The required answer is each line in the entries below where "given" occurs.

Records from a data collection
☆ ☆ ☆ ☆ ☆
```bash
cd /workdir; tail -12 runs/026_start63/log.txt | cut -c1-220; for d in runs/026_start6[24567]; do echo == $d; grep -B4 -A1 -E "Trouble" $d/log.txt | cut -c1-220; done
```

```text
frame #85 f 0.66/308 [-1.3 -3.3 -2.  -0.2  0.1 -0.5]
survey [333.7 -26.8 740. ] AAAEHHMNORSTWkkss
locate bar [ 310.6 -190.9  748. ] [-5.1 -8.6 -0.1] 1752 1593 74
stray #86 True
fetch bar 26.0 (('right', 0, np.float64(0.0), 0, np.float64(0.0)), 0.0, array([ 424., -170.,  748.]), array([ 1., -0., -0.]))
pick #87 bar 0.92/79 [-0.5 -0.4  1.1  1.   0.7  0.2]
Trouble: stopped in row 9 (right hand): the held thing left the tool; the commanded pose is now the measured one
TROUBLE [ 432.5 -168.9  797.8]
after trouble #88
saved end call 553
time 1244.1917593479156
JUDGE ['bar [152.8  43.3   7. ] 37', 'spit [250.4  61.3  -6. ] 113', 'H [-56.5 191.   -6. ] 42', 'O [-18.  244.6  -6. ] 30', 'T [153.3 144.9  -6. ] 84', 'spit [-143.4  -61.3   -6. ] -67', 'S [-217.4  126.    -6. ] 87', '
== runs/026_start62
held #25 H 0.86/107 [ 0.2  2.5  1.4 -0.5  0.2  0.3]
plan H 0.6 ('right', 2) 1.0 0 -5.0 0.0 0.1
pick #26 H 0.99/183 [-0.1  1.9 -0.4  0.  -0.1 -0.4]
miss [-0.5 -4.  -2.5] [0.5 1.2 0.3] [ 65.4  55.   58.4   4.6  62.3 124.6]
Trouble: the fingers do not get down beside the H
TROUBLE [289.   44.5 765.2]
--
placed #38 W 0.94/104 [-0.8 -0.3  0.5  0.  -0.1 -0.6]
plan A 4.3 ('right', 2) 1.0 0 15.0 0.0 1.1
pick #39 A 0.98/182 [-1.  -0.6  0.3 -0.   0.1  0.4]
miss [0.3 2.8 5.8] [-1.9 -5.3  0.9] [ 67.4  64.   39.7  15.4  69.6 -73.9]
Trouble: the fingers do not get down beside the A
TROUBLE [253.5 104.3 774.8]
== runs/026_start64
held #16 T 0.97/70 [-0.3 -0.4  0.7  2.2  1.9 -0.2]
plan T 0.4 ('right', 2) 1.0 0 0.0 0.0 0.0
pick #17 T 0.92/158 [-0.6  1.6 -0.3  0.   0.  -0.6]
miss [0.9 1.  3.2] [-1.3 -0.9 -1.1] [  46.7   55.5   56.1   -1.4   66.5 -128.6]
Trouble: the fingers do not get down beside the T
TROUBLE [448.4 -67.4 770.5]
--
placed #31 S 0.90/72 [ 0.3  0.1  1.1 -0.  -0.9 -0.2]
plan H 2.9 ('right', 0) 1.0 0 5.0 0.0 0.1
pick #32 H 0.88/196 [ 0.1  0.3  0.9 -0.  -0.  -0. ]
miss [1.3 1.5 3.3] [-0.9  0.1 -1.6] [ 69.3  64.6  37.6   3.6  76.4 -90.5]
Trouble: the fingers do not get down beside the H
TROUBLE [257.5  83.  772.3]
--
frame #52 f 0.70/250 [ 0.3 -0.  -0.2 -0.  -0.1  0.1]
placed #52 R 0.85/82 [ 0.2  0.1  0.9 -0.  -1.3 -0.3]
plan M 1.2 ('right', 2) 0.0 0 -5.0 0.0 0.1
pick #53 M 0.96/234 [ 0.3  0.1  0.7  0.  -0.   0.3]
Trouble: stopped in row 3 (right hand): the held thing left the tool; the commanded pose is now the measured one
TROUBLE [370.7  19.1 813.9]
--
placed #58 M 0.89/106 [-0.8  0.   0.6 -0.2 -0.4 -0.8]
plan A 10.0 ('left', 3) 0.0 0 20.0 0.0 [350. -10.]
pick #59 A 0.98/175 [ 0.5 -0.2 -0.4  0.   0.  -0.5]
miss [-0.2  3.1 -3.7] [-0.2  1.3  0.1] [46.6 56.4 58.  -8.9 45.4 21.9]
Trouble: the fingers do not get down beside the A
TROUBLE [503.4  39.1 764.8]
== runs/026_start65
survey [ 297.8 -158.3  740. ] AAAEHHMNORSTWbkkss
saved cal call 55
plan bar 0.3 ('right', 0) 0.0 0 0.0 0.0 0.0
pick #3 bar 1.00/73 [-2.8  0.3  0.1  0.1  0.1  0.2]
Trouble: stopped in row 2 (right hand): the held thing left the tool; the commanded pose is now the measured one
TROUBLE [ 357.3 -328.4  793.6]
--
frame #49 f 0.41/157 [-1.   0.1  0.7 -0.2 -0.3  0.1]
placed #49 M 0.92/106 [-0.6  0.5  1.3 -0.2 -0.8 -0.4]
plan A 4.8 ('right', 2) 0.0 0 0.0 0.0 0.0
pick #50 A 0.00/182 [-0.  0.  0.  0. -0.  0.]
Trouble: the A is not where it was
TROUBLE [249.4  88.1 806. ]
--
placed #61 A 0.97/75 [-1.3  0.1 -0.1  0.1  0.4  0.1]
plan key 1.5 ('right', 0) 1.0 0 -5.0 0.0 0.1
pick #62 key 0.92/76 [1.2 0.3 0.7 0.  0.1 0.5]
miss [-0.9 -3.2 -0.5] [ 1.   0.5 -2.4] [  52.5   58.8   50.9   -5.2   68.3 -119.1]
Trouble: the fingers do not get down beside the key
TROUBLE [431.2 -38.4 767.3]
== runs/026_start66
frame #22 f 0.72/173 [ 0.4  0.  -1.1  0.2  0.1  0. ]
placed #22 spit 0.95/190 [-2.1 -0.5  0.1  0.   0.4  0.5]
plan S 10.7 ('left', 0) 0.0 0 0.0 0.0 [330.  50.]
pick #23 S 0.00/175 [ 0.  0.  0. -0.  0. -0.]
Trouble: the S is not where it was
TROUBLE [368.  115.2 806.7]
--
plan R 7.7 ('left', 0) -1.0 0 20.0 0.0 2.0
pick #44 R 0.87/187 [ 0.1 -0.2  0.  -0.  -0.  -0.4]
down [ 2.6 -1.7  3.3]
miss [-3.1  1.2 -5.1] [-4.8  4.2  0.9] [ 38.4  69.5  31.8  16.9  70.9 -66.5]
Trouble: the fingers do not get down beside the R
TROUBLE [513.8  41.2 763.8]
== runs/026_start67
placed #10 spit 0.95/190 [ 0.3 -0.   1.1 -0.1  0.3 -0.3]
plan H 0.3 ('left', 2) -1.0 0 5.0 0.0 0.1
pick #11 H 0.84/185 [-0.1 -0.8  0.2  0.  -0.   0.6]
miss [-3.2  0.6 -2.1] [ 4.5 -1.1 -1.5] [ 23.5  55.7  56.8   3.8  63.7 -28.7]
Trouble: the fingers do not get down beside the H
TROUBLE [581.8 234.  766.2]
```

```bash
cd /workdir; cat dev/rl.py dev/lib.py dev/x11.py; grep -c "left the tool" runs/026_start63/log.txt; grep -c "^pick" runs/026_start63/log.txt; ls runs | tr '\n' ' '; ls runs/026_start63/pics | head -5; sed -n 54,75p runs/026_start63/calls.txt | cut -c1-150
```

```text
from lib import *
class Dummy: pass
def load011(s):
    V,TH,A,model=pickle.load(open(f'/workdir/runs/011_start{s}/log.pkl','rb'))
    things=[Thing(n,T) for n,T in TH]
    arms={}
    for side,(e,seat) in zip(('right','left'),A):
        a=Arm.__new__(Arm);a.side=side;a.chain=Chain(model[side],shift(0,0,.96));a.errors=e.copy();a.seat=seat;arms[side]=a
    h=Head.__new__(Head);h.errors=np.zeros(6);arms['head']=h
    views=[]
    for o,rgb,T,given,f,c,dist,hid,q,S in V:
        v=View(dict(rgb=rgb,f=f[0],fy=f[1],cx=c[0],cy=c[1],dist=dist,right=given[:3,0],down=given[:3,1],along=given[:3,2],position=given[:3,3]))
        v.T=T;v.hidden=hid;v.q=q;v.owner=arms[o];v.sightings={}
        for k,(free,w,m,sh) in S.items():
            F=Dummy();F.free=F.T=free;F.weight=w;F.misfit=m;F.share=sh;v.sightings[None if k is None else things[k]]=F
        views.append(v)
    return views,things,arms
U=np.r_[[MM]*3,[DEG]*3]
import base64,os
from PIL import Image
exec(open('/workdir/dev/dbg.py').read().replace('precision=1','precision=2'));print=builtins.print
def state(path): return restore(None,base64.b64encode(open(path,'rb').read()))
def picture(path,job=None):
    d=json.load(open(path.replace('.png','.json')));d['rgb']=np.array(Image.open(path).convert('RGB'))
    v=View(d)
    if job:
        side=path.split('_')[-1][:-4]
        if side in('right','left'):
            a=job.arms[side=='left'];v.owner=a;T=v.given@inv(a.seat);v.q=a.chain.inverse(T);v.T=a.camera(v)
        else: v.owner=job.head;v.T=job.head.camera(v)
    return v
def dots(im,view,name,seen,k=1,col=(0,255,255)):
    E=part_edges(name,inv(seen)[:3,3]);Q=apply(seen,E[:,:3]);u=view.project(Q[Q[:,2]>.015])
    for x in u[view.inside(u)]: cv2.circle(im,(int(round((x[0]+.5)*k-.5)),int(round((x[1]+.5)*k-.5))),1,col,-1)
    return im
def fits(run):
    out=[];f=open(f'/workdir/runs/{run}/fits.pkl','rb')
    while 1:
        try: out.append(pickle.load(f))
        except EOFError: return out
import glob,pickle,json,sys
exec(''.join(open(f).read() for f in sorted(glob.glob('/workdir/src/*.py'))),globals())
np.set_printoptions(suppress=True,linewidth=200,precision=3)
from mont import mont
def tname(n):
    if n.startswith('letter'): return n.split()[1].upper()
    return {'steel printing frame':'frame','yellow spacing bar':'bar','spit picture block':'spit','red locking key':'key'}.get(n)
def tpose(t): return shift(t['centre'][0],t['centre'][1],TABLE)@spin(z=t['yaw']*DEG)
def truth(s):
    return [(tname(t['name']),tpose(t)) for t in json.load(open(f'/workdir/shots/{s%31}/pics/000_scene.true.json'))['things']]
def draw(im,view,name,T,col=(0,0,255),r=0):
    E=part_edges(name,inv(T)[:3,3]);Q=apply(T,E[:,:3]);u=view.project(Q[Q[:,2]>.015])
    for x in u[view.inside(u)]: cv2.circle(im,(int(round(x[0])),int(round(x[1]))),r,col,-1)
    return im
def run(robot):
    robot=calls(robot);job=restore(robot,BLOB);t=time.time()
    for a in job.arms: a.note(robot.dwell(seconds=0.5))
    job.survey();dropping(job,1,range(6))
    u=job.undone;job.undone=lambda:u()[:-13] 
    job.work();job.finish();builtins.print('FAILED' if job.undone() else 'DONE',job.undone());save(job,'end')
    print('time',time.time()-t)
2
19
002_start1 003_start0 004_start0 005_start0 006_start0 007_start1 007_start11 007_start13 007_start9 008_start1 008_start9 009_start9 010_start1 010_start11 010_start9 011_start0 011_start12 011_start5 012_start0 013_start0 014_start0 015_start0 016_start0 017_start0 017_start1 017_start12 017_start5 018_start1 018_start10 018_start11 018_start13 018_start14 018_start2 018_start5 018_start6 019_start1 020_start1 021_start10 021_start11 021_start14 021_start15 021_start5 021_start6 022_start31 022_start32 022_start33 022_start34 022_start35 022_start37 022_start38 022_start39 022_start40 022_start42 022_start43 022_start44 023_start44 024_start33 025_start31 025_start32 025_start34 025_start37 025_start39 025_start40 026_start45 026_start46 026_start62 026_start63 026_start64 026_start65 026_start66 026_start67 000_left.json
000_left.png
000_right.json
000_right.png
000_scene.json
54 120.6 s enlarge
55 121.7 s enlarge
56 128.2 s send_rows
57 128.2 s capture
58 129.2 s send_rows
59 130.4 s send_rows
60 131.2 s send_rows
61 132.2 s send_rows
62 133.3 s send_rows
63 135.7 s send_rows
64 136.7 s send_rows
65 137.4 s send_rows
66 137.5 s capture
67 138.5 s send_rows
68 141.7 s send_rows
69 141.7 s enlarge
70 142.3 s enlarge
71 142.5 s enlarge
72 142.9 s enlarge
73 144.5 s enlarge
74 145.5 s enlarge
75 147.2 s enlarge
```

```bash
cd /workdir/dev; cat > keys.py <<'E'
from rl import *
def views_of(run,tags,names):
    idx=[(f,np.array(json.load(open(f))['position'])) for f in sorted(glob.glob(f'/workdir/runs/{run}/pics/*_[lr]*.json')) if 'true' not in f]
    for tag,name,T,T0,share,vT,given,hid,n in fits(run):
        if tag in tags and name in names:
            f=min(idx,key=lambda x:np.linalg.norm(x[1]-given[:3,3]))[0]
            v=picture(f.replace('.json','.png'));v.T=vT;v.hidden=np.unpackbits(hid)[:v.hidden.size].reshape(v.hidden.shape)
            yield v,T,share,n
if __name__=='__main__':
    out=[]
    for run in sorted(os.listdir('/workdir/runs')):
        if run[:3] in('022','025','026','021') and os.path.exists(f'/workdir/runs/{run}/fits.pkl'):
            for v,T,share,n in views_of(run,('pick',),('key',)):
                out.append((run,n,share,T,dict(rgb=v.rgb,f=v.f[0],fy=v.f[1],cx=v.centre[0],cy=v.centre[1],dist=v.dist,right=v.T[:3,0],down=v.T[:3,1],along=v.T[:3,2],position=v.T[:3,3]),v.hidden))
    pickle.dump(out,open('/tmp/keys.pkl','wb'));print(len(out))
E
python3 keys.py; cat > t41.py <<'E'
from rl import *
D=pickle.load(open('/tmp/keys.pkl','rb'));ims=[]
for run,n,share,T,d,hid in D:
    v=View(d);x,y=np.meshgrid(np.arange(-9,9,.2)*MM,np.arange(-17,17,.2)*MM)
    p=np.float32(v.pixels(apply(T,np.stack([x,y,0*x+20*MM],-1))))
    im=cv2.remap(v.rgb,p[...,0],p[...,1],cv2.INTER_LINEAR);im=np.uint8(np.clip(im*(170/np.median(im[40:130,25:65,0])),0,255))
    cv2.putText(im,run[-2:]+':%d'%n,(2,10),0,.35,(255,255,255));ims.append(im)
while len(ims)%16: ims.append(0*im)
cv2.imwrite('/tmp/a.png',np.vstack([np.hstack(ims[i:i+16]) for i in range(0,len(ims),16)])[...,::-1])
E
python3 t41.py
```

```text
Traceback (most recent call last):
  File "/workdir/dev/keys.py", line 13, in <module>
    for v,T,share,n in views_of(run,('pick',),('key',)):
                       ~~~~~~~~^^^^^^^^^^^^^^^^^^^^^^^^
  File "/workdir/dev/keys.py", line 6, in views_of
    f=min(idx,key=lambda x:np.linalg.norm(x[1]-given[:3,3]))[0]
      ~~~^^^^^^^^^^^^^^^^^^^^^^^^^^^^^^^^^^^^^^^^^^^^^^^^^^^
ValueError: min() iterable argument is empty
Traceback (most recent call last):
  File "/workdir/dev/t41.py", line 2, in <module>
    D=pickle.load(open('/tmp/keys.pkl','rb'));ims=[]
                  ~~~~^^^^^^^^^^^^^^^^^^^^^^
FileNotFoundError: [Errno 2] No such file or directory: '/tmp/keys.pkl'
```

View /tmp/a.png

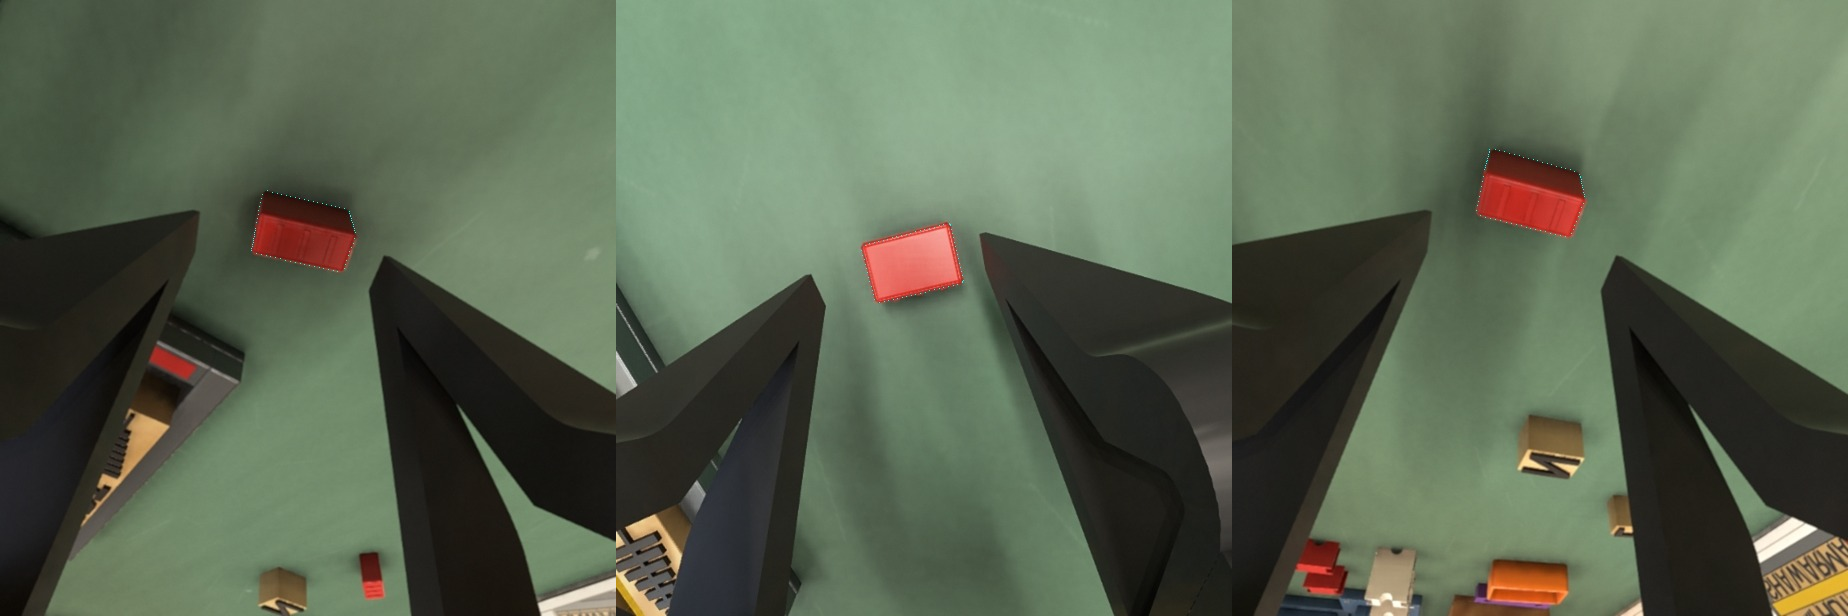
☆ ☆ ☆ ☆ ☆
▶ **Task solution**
    for o,rgb,T,given,f,c,dist,hid,q,S in V:
        v=View(dict(rgb=rgb,f=f[0],fy=f[1],cx=c[0],cy=c[1],dist=dist,right=given[:3,0],down=given[:3,1],along=given[:3,2],position=given[:3,3]))
            a=job.arms[side=='left'];v.owner=a;T=v.given@inv(a.seat);v.q=a.chain.inverse(T);v.T=a.camera(v)
    for tag,name,T,T0,share,vT,given,hid,n in fits(run):
            f=min(idx,key=lambda x:np.linalg.norm(x[1]-given[:3,3]))[0]
    f=min(idx,key=lambda x:np.linalg.norm(x[1]-given[:3,3]))[0]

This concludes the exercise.